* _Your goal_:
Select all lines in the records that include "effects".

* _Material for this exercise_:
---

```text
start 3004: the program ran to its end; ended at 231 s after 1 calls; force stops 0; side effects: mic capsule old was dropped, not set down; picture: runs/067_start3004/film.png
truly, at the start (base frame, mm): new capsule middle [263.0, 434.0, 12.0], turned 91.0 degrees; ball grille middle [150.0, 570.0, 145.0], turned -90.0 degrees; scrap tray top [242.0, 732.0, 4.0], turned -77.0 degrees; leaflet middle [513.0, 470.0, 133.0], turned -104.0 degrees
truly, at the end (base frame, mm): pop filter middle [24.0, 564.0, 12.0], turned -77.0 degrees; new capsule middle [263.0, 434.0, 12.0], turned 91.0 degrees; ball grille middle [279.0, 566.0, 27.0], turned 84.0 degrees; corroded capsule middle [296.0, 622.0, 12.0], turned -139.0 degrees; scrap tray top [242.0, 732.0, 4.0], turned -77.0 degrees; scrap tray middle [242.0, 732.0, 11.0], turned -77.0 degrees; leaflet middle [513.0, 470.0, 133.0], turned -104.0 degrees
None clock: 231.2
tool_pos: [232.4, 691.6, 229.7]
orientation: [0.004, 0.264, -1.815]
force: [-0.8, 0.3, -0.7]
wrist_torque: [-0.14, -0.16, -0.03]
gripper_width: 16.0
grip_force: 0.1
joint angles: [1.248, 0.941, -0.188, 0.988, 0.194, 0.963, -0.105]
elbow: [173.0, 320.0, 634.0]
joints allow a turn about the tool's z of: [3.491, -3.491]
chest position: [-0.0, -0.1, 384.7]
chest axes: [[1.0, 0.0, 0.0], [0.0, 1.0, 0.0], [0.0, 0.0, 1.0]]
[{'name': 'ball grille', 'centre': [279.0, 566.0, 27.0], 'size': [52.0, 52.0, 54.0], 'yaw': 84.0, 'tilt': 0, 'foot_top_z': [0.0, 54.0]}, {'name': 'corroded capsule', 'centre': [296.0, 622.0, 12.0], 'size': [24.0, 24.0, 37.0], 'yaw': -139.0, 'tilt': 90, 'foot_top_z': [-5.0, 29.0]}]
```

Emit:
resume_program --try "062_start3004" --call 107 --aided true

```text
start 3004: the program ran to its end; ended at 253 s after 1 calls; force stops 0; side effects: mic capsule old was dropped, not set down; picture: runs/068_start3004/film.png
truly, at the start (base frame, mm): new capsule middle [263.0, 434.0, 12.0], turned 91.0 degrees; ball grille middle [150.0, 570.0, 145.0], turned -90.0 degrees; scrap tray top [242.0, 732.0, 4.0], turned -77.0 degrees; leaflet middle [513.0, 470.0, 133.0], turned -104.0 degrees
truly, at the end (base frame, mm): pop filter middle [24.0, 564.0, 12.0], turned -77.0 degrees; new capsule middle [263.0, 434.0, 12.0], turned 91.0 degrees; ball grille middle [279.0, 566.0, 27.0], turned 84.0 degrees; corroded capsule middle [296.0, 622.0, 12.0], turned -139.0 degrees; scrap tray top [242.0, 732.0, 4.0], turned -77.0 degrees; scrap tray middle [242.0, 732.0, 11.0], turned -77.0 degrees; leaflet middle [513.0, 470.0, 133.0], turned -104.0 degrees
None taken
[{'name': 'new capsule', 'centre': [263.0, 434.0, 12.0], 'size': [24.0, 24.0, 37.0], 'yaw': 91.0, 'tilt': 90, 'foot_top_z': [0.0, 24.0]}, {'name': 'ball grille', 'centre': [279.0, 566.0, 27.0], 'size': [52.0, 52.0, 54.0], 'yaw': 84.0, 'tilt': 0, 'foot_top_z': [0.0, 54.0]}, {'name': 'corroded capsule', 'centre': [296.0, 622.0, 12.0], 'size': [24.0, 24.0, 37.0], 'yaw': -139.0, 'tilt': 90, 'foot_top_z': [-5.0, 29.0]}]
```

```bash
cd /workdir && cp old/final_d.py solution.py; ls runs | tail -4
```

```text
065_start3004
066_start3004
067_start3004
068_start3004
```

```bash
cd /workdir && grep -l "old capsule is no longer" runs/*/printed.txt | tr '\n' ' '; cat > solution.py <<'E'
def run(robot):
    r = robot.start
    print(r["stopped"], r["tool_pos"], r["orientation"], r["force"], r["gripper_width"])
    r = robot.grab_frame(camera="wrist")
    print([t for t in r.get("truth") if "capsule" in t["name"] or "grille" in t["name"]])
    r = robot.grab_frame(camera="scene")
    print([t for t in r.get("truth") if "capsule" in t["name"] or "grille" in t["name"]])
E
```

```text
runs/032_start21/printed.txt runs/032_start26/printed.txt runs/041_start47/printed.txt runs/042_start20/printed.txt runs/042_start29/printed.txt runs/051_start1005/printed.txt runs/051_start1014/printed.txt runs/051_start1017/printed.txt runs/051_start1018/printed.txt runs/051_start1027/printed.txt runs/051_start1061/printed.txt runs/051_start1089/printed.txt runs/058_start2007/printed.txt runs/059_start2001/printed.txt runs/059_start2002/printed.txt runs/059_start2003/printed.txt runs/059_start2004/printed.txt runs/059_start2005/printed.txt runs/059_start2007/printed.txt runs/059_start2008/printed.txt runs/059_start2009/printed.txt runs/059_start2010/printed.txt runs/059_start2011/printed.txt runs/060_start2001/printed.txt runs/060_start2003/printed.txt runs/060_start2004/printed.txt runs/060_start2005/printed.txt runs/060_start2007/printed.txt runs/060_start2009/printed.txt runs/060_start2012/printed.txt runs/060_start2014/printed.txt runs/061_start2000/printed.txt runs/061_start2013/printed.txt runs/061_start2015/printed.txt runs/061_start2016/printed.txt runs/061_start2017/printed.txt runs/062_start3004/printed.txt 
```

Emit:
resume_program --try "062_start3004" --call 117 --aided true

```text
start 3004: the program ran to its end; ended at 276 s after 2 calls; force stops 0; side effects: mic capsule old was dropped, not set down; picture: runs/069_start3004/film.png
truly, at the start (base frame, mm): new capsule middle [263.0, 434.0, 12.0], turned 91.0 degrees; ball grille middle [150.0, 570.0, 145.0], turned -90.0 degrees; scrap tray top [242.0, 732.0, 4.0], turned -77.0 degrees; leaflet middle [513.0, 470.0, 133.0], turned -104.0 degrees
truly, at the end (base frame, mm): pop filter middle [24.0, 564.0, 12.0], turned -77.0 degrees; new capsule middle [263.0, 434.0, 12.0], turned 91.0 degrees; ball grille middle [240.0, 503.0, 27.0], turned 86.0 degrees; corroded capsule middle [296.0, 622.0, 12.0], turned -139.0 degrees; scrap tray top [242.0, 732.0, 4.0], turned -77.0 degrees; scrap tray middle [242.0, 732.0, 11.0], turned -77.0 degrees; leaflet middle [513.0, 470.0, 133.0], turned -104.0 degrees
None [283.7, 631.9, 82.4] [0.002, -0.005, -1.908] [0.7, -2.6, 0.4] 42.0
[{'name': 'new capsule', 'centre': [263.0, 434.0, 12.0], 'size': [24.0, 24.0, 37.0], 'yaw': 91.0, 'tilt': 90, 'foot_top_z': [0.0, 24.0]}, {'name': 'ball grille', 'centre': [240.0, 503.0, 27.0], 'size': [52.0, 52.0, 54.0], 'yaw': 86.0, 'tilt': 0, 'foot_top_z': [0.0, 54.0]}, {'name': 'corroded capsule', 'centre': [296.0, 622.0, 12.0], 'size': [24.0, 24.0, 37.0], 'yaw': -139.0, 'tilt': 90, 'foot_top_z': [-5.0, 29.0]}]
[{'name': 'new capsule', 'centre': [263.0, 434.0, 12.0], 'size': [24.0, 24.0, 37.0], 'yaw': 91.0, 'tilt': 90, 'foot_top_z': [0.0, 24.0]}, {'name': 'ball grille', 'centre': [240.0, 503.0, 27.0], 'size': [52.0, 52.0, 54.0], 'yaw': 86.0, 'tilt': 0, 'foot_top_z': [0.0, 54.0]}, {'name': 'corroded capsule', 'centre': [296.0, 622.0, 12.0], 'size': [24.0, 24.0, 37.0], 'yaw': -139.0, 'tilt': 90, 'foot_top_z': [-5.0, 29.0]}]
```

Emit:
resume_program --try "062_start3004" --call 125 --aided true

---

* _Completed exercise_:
start 3004: the program ran to its end; ended at 231 s after 1 calls; force stops 0; side effects: mic capsule old was dropped, not set down; picture: runs/067_start3004/film.png
start 3004: the program ran to its end; ended at 253 s after 1 calls; force stops 0; side effects: mic capsule old was dropped, not set down; picture: runs/068_start3004/film.png
start 3004: the program ran to its end; ended at 276 s after 2 calls; force stops 0; side effects: mic capsule old was dropped, not set down; picture: runs/069_start3004/film.png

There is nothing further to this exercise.